Coronavirus In Ohio: Livestreams Restore Income, Audiences To Local Performers

color photo of Scott Woods watching Tower Duo perofrm on a computer screen
Scott Woods
/
Streetlight Guild
Streetlight Guild Founder Scott Woods watches a virtual performance of the Columbus-based Tower Duo

Gov. Mike DeWine’s implementation of a statewide ban on large gatherings has put many Columbus-area musicians, at least temporarily, out of work during the coronavirus pandemic.

But thanks to a new online live concert series, the music will go on.
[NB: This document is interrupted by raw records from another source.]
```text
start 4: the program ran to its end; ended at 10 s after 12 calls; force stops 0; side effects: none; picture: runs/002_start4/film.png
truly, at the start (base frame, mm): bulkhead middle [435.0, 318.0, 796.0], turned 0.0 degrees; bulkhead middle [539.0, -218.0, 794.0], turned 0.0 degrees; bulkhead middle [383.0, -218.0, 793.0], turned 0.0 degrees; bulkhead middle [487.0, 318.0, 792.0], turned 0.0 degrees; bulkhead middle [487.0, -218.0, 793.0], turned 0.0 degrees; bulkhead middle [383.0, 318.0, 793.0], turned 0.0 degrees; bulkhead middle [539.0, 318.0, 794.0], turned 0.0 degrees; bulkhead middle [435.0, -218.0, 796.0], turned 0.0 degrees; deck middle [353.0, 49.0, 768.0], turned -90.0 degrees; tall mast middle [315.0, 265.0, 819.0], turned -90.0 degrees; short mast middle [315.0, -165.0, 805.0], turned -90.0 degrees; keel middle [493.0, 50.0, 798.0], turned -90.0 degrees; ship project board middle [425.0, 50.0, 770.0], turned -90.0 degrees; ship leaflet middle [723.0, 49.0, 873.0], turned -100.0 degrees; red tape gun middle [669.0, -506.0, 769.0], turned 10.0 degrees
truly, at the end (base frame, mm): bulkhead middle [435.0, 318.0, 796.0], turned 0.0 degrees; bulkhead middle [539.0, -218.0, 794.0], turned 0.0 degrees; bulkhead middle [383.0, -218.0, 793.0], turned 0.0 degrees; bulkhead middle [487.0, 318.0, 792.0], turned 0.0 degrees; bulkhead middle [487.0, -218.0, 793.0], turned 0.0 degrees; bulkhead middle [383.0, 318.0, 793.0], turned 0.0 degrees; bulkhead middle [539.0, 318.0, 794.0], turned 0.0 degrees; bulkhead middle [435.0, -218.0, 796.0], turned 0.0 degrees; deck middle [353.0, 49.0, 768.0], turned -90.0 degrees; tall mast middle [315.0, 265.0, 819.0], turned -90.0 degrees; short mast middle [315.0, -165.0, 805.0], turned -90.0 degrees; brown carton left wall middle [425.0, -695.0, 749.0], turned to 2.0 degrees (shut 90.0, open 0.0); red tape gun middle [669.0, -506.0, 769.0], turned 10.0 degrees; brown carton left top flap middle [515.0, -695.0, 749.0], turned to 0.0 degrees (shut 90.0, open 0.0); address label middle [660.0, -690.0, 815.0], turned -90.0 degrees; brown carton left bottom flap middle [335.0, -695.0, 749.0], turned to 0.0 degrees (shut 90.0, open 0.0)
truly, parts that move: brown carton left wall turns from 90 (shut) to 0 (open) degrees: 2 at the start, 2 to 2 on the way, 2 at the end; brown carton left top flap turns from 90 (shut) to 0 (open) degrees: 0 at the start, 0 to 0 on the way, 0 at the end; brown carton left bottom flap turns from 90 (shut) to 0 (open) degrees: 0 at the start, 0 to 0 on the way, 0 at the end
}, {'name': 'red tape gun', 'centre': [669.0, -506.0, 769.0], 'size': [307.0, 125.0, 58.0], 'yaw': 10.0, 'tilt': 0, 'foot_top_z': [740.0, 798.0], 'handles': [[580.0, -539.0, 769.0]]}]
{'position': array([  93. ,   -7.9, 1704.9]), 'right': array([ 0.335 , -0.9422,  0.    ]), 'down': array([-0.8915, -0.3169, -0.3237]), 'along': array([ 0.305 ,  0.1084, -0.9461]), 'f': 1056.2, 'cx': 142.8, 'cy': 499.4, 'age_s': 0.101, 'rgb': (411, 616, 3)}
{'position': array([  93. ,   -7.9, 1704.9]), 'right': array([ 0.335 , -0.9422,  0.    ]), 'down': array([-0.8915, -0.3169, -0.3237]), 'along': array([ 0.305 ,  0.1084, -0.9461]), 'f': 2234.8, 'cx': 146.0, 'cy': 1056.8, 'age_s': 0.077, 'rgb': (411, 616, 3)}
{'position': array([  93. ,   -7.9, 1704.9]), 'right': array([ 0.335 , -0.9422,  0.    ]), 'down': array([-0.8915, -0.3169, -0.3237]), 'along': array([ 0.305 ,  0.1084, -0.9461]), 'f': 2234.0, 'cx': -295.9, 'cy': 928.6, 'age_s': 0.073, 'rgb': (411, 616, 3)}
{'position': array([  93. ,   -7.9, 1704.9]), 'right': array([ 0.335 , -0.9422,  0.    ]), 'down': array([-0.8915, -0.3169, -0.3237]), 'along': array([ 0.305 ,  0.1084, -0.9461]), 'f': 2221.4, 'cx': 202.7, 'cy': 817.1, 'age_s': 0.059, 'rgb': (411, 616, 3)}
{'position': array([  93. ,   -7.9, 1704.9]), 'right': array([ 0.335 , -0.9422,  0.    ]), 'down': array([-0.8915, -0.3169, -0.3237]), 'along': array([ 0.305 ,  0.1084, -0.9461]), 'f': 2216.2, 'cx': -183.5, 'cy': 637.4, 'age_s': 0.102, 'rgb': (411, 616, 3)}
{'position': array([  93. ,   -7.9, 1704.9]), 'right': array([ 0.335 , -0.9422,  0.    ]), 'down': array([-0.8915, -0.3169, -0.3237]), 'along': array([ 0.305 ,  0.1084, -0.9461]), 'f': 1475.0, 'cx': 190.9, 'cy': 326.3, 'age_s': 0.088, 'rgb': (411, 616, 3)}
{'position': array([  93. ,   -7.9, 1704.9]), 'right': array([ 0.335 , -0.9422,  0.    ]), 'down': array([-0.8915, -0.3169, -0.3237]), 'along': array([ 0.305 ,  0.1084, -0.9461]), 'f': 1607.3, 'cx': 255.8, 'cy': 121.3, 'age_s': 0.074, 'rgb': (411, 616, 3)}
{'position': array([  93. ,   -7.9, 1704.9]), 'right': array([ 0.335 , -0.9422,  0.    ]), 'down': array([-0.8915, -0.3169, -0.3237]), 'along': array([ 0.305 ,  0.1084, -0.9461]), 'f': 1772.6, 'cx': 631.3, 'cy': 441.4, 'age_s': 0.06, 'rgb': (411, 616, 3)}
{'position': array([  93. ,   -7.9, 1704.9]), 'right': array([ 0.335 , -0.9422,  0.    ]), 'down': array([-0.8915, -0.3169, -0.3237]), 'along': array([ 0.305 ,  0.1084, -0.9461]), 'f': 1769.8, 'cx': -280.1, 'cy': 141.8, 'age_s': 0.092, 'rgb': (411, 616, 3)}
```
The recent ban on large gatherings prompted Zoe and Jack Johnstone, founders of the Johnstone Fund for New Music, to cancel three concerts in Columbus that they were supporting financially.

Now, some of the musicians scheduled to perform for those in-person concerts will instead be performing in a new series of free video concerts, livestreamed on Facebook and open to everyone during what could be the height of the coronavirus pandemic in Ohio. And those Columbus musicians are being paid.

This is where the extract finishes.